ישיבת כרם ביבנה

You shall be Holy

הרב ישי בוכריס

"Speak to the entire assembly of Bnei Yisrael and say to them: You shall be holy, for holy am I, Hashem, your G-d." (Vayikra 19:2) The Midrash Rabbah, quoted by Rashi, comments that this parsha was said at the assembly of hakhel, as it says, "Speak to the entire assembly of Bnei Yisrael." The reason for this was, "because most of the fundamentals of the Torah are dependent on it." This command, "You shall be holy," is unclear. What is the meaning of the word "holy," and what is the way to become holy? Many of the commentators, Rishonim and Achronim, explain this mitzvah, each one in his own way:

Rashi explains, "You shall be holy" -- separated from the arayot (forbidden relationships). The way to holiness is by taking care to avoid any of the prohibitions of the arayot.

The Ramban explains that to be "holy" means curtailing even permitted gratification. There is a prohibition against being base even within the framework of the halacha, and because of this one has to be careful to limit even permissible matters, such as drinking wine and allowed relationships.

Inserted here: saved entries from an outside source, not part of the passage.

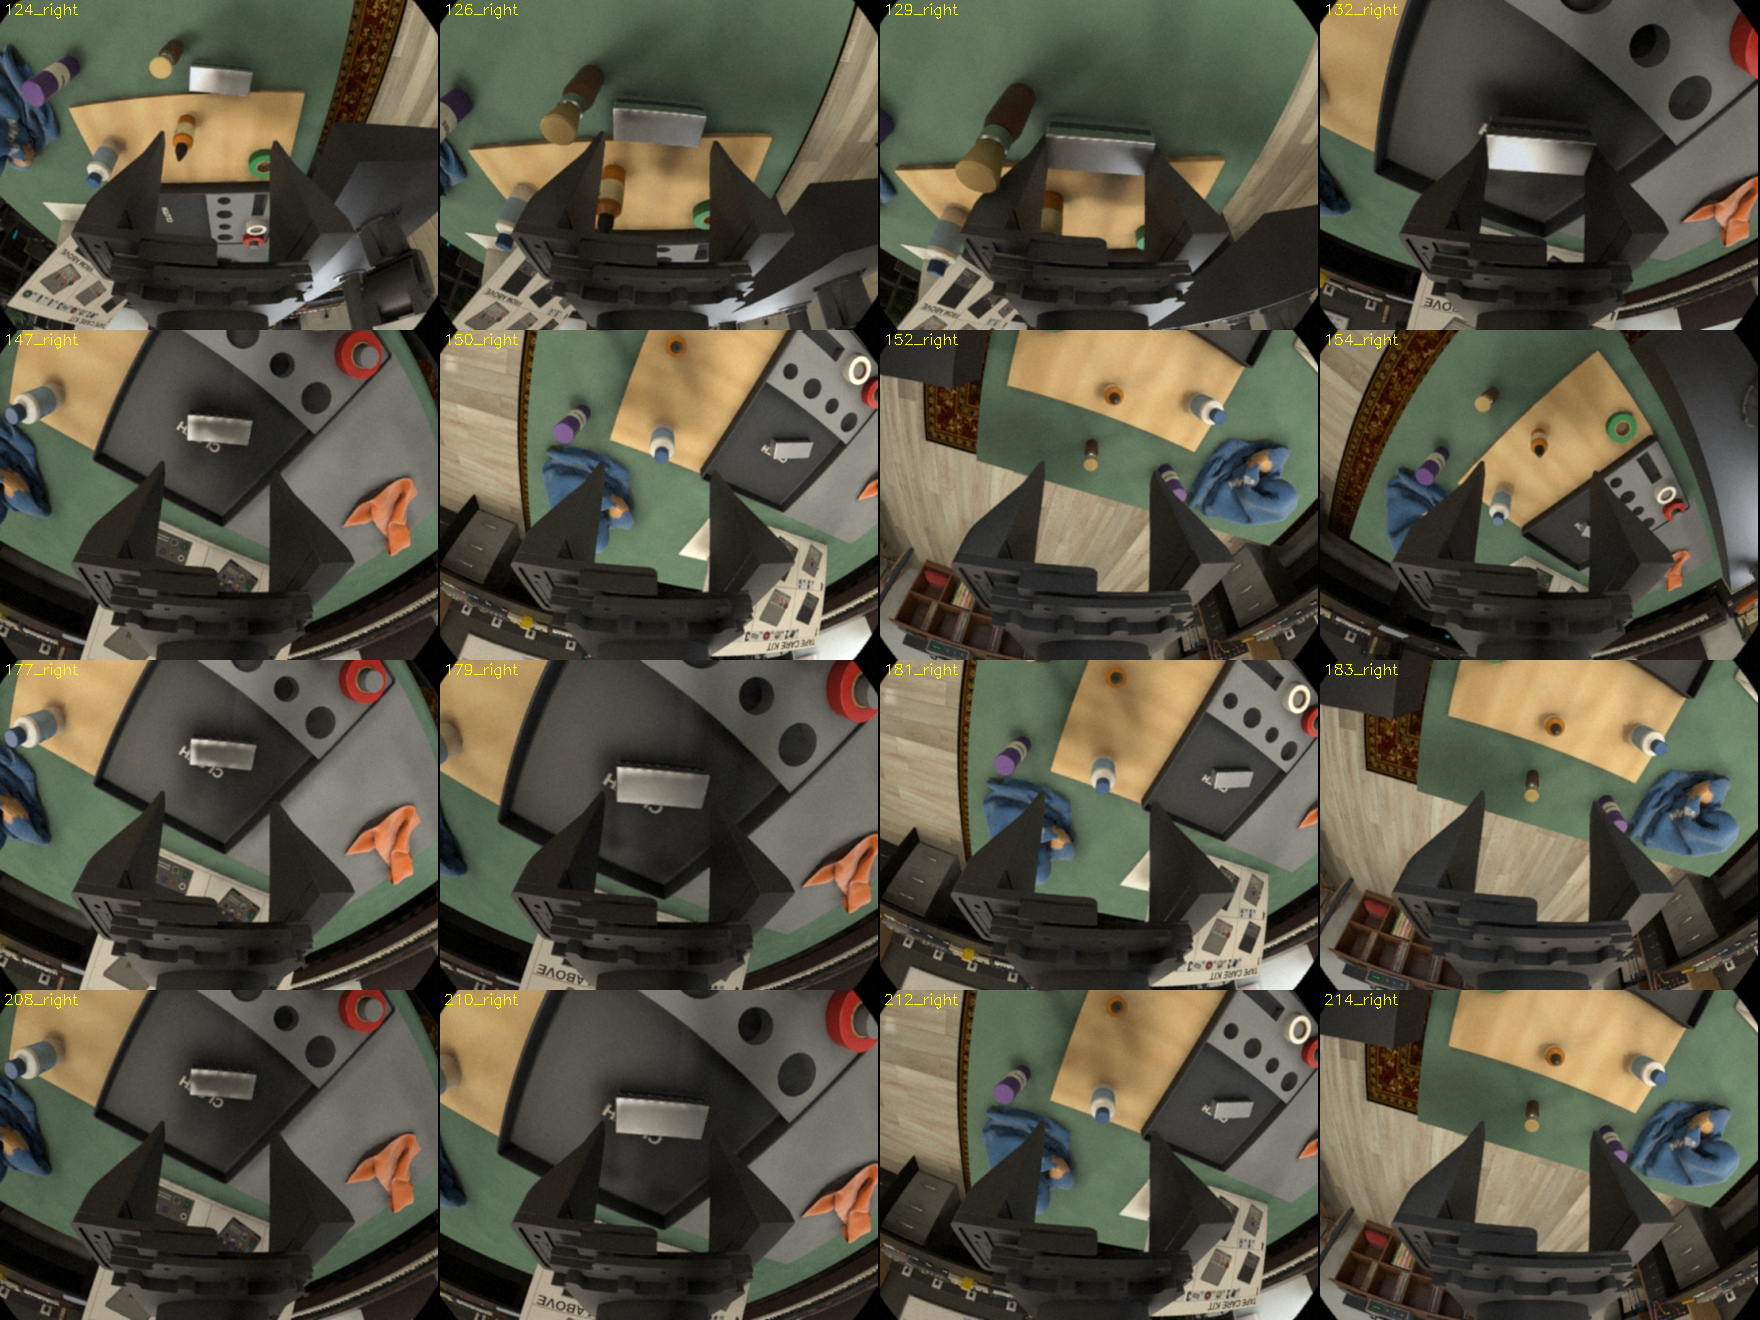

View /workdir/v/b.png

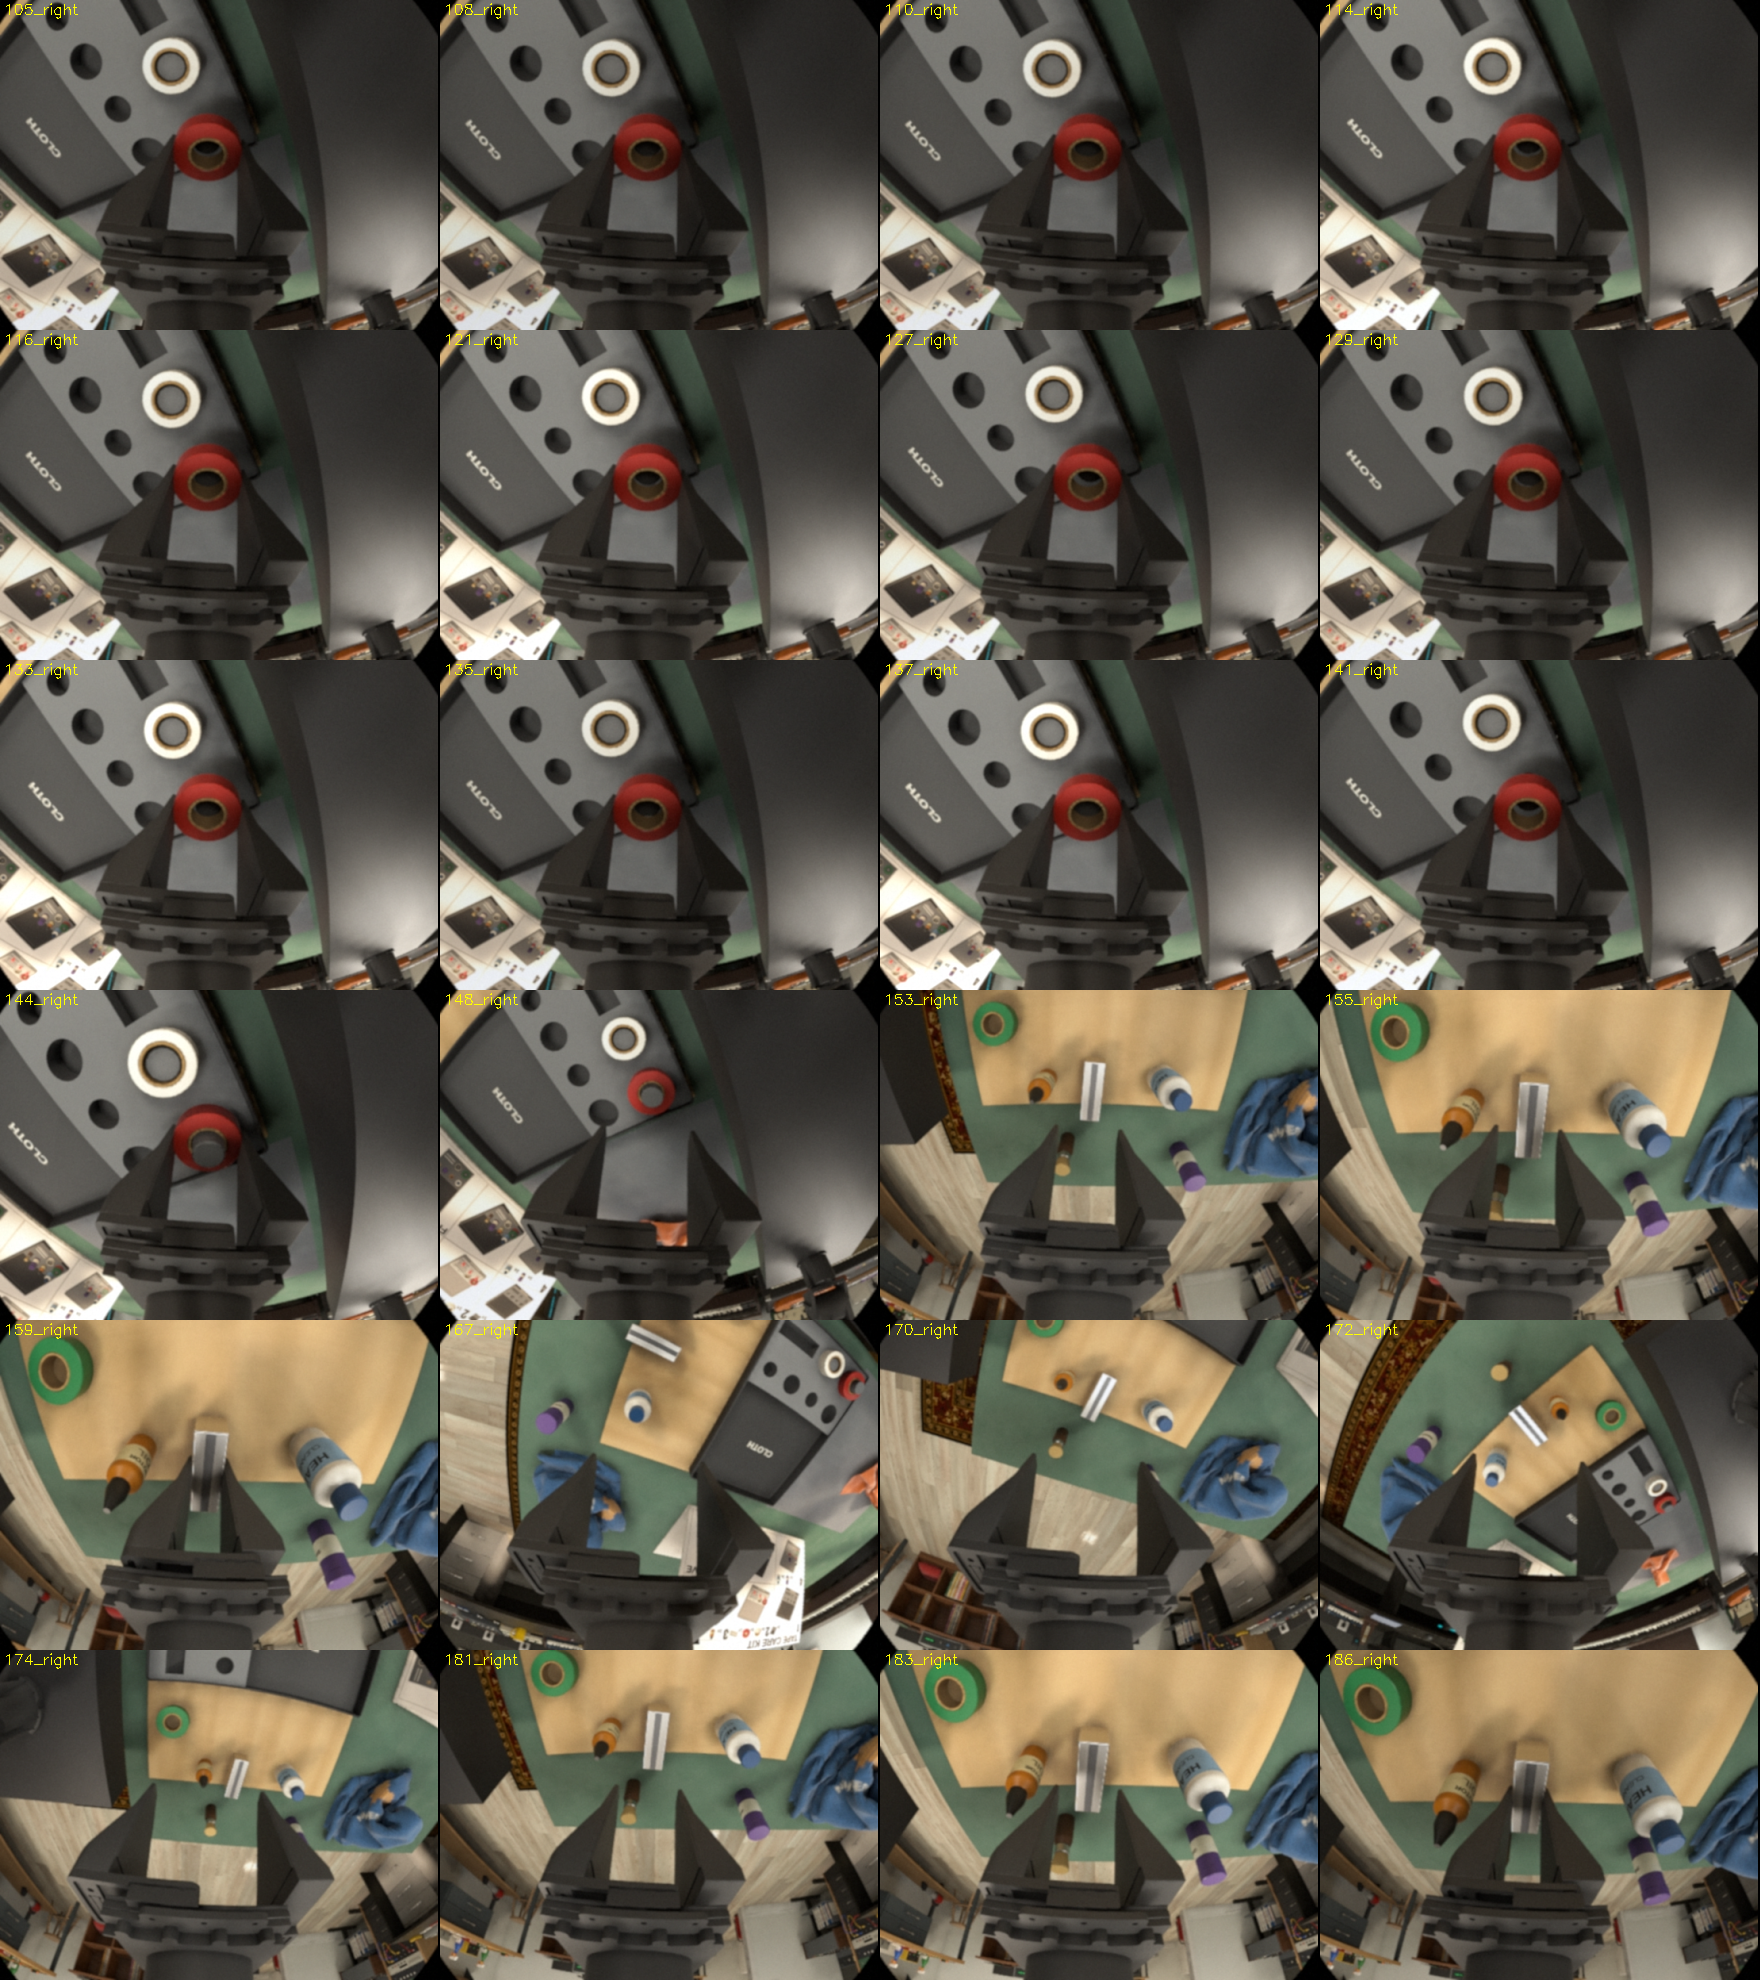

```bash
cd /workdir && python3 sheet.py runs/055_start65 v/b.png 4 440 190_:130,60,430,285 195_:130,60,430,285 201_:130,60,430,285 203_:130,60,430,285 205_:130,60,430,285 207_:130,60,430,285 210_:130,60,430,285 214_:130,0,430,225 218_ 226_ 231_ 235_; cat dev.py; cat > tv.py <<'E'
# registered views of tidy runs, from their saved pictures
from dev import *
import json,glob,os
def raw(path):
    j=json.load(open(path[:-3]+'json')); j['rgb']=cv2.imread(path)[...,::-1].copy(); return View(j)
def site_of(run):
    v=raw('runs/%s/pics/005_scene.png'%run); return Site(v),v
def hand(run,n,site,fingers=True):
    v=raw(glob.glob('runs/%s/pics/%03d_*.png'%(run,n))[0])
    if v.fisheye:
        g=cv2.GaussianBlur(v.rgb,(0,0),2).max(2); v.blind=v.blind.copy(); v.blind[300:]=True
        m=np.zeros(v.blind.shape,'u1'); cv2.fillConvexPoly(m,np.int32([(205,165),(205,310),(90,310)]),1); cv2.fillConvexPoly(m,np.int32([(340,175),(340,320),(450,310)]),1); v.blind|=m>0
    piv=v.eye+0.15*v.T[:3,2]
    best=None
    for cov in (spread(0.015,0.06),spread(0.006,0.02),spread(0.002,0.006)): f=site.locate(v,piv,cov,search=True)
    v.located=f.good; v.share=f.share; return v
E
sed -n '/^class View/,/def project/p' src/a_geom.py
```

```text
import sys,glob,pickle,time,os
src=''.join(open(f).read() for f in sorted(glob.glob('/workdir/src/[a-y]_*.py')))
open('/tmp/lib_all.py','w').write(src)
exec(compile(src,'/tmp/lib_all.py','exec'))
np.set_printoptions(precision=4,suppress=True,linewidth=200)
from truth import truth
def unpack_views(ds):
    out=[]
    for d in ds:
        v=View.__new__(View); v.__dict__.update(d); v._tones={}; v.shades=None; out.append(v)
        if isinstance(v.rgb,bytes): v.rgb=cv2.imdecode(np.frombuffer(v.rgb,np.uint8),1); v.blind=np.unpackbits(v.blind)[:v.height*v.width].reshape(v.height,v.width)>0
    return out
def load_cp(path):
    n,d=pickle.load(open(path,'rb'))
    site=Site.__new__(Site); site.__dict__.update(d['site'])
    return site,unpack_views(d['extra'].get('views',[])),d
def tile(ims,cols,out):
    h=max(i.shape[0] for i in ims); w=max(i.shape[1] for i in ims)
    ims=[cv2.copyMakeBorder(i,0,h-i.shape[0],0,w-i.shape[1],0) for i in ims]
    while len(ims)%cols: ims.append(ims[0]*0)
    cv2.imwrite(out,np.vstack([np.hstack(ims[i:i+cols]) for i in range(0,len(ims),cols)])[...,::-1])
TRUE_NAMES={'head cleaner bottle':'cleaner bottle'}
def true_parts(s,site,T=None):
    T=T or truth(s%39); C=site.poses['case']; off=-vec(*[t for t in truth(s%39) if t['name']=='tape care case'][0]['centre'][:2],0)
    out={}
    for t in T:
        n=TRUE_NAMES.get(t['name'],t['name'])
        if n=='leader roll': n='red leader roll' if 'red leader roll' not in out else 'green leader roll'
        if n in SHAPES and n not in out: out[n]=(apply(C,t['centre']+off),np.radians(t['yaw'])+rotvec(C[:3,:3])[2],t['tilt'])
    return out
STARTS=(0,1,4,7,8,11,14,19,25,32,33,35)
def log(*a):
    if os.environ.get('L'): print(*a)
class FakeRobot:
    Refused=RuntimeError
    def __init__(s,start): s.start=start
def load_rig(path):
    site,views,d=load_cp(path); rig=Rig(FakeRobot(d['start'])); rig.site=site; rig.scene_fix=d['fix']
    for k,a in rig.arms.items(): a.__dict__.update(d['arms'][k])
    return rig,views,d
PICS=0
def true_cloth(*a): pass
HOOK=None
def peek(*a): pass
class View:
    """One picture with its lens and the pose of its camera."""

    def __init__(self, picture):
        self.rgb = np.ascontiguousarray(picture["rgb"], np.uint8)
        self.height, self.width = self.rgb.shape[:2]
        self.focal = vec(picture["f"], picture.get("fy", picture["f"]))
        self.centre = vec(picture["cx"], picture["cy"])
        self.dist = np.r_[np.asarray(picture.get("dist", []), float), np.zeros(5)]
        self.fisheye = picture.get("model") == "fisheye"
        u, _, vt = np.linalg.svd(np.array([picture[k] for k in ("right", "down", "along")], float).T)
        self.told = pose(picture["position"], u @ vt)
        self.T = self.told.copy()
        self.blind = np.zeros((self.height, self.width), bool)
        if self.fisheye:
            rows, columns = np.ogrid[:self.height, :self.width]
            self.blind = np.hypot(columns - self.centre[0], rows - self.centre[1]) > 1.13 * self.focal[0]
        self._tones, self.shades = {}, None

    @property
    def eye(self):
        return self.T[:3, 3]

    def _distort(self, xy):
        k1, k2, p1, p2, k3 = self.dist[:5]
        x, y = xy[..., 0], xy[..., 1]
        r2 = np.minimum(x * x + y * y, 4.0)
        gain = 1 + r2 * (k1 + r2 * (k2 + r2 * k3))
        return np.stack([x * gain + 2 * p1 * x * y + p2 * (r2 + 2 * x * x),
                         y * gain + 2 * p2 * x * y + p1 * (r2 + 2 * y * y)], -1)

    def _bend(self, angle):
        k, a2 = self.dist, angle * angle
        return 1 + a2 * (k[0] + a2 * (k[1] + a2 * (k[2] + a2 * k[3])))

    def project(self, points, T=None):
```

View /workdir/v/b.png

However, it is still difficult to understand, in what way are "most of the fundamentals of the Torah dependent on it?" Whether according to Rashi's explanation that "holy" means to separate from the arayot, or even according to the Ramban that this mitzvah is more inclusive, why is this such a fundamental commandment?

The Rishonim established a principle in Sefer Bereishit, "ma'aseh avot siman labanim - the actions of the patriarchs are a sign for their children." Besides the simple meaning, that what happened to the patriarchs is a microcosm of what will occur to the children, the Ramban adds another level of explanation. Through the actions of the patriarchs character traits were planted in the children, and those traits were formed by the patriarchs through their actions. For example, the trait of mesirut nefesh (self-sacrifice, dedication) that existed throughout the generations was entrenched within us by "akeidat Yitzchak," in which there was mesirut nefesh on the part of both Avraham and Yitzchak.

It says in the Midrash that when Daniel, Chanania, Mishael and Azarya sacrificed themselves for the sanctification of G-d's name, Hashem said to the angels: Go and kiss the lips of the forefathers of these, of Avraham and of Yitzchak; of Yitchak at the event of the akeidah, and of Avraham at Ur Kasdim, who sacrificed themselves for the sanctification of G-d's name. It is possible that the reason that the lips of the forefathers should be kissed is because they instilled this character trait of mesirut nefesh in their descendants so that Daniel and his friends would be able to use it.

In masechet Gittin (57a), the story is told of Hannah and her seven sons. Even when the seventh and youngest son was taken out to be killed, his mother instructed him as follows: Go and tell Avraham, "You bound one altar, and I bound seven altars!" This requires explanation: was this righteous woman trying to challenge Avraham and say that she is greater then he? However, according to what we explained earlier, it is possible that Hannah's intention was, "You bound one altar, and by virtue of this I bound seven altars."

If so, it is possible that the commandment, "You shall be holy," is also based on the actions of the avot. We will try, therefore, to delve into the trial of Avraham avinu in the akeidah, to see if the trait of "holiness" may also have roots there. It is possible to say that in the act of the akeidah, Avraham rose completely above his physical self so that at that moment Yitzchak appeared to him as a ram, as it says, "he saw -- behold, a ram! -- afterwards (achar)," and Chazal comment, "another (acher)," namely, that Yitzchak had also appeared to him at that moment like a ram.

However, it seems that the Midrash did not view the akeidah in this way, but rather Avraham was in a state of, "Eyes crying bitterly, but with a happy heart." In this vein a number of the later commentators explain the dialogue between Avraham and Yitzchak (Bereishit 22:7):

Then Yitzchak spoke to Avraham his father and said, "Father --"

And he said, "Here I am, my son,"

And he said, "Here are the fire and the wood, but where is the lamb for the offering?"

What is the need for the first part of the dialogue, "[Yitzchak] said, 'Father --,' and he said, 'Here I am, my son'?" Is it not sufficient that Yitzchak would ask, "Where is the lamb for the offering?" The commentators explain that Yitchak asked Avraham, "Are you still my father, or perhaps you have become so lofty now and you are like an angel?" To this Avraham answered, "Here I am, my son" -- I am still your father. It was in this manner that the akeidah was performed. It is further possible that this was the main aspect of the trial, namely: Be a father! Be merciful! Nonetheless, do that which G-d commands you!

It is possible, then, that this is the meaning of, "You shall be holy." Do not be like angels, detached from the physical world, when you perform the mitzvot, but rather, like "holy people." It is then, indeed, understandable that this is a fundamental mitzvah of the Torah!